The cost of an authentic Three-Course Tea workshop varies depending on the format and group size. A private Three-Course Tea session with a designated inheritor typically ranges from CNY 150 to 300 per person, which includes the full Three-Course Tea ceremony, cultural explanation, and light snacks. Group Three-Course Tea sessions are available at lower rates. We handle all arrangements directly with the Three-Course Tea inheritors, ensuring that your payment supports the people who are actually preserving the Three-Course Tea tradition. To book your Three-Course Tea experience, contact us through KikiHolidays and we will tailor the Three-Course Tea session to your preferences and incorporate it seamlessly into your Dali itinerary.

Common Mistakes to Avoid

Mistake 1: Settling for a commercial Three-Course Tea show. The cruise-ship and restaurant versions of the Three-Course Tea are abbreviated and lack the depth of an inheritor-led Three-Course Tea workshop. Always choose an authentic Three-Course Tea experience with a designated cultural inheritor.

Mistake 2: Rushing through the Three-Course Tea ceremony. The Three-Course Tea is meant to be savored slowly. Each Three-Course Tea course builds on the previous one, and the philosophical progression of the Three-Course Tea only makes sense if you give it time. Allocate at least 90 minutes for the full Three-Course Tea.

Mistake 3: Ignoring the cultural context of the Three-Course Tea. The Three-Course Tea is not just about drinking tea — it is about understanding Bai philosophy.
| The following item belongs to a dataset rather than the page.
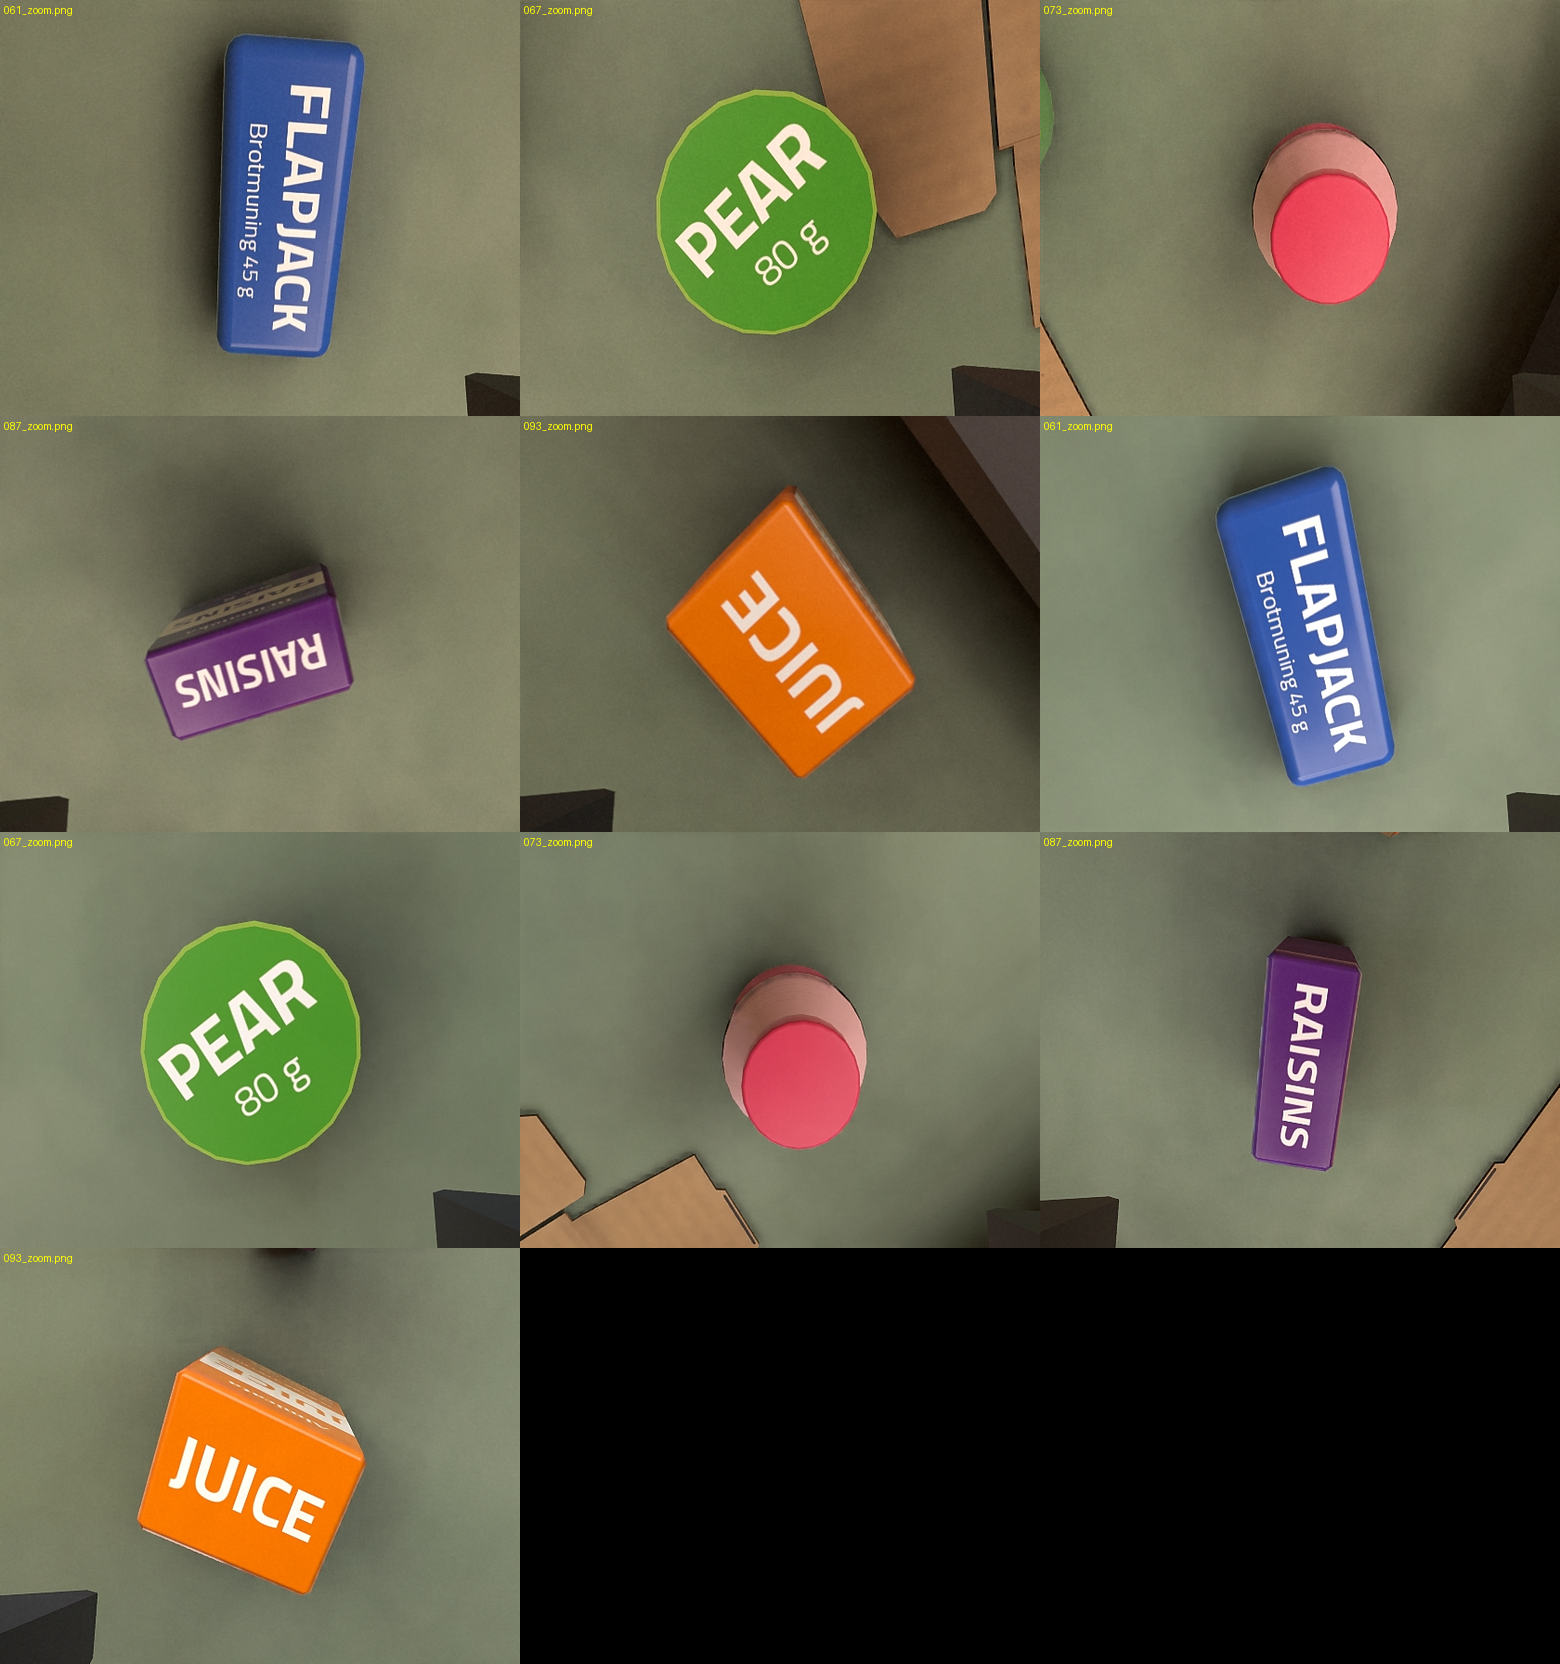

Listen to the inheritor's explanations of the Three-Course Tea, ask questions, and engage with the meaning behind each Three-Course Tea course.

Mistake 4: Visiting a Three-Course Tea workshop without advance booking. Three-Course Tea inheritor workshops have limited capacity, and walk-in availability is not guaranteed. Book through KikiHolidays in advance to secure your Three-Course Tea experience.

Mistake 5: Treating the Three-Course Tea as a photo op. While photography is welcome, the Three-Course Tea ceremony deserves your full presence. Put down the phone between Three-Course Tea courses and truly experience the flavors, aromas, and wisdom of each Three-Course Tea cup.